Mágico como lo fue su dueño
*Colaboración de Éel María Angulo Hernández
La casa del Nobel Gabriel García Márquez huele a paz y triunfo. Sus paredes laten, hablan. Es como un cielo en el cielo plagado de esa suerte de luceros a los que el mundo bautizó como libros y a los que él veía como estrellas. Tiene un jardín grande de grama bien cuidada frente al que se abre un estudio en forma de ele. Entrar allí es mágico. Tanto como lo fue su dueño. Tanto, como lo recuerdan sus historias.
A esa cueva llena de letras, entre las que flotan los apellidos de Kafka y Freud y repetidamente el nombre de Fidel Castro, entré el tercer día de noviembre de este inolvidable año.

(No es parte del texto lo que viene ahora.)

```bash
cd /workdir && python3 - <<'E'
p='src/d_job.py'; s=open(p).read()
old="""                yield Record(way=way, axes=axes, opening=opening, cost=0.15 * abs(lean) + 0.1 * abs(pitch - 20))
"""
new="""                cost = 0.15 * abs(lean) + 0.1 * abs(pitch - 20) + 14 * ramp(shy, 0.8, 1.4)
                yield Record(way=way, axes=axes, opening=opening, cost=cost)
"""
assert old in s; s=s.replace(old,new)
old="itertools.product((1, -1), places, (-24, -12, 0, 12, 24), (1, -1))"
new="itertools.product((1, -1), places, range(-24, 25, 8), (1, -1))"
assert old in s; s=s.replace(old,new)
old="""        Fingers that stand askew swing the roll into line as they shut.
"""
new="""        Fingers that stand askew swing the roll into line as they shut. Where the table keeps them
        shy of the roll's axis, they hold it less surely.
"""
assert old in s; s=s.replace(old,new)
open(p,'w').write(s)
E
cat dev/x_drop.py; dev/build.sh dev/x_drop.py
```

Lo hice vestida de blanco para honrar al escritor cuyo nombre retumba en mi mente y en la de miles de colombianos, Gabo. La brisa fresca que me envolvió al entrar al recinto, que desde 1961 acogió al narrador cataquero en Ciudad de México, me anunciaba que lo viviría me quedaría grabado en las retinas con la tinta indeleble de las ilusiones de Macondo.
A pocos metros del imponente escritorio marrón y la silla negra en la que se sentaba el autor de ‘La hojarasca´ para entregarse al delicioso y a la vez doloroso rito de narrar y exorcizar demonios, amor y cólera en novelas y poemas, encontré una caja llena de arena en la que reposan 19 piedras. Cada una tenía estampado el nombre de alguna de las obras del apasionado esposo de Mercedes Barcha, la del centro es la principal: ‘Cien años de Soledad´. Esa en la que pensó por 17 años. Esa que le valió la ovación mundial y cuyo anuncio recibió justo en esta residencia del Pedregal de San Ángel a la que convirtió en su propia aldea de cuento.
En el silencio de su encantadora morada encontré el eco mudo de sus carcajadas, que cesaron desde su muerte en 2014, y hasta me pareció verlo parrandear entre las sonrisas que esbozaba en varios retratos, uno sobre el regazo de la mujer que lo acompañó hasta el último día y en el que se le veía gozar con dulzura el contacto con sus hijos Rodrigo y Gonzalo.
Dos fotos en blanco y negro inmortalizaron en su espacio privado el momento cumbre en el que vestido de liqui-liqui recibió en Estocolmo el mayor galardón a su obra en 1982. Contrario a lo que se pudiera esperar, este no destaca a gritos en la sala, sino que se esconde entre los lomos de decenas de libros y demuestra que, por más que el mundo lo aplaudiera como Nobel, de puertas para adentro prefería seguir sintiéndose solo como el hijo de Gabriel Eligio y Luisa Santiaga. El de las rosas amarillas. El de los chistes y refranes. El que aún reposa en los pasillos de la casa aunque su cuerpo ya no esté. El que nació en el Caribe y murió en México. El que amó la calle Fuego hasta los tuétanos. El que dormía en nubes de palabras. El que le entregó el alma a lo que lo hacía suspirar, narrar, solo narrar.
Fotos cortesía de Éel María Angulo
*Periodista barranquillera radicada en Países Bajos, ganadora de premios de periodismo como el Rey de España y el Simón Bolívar.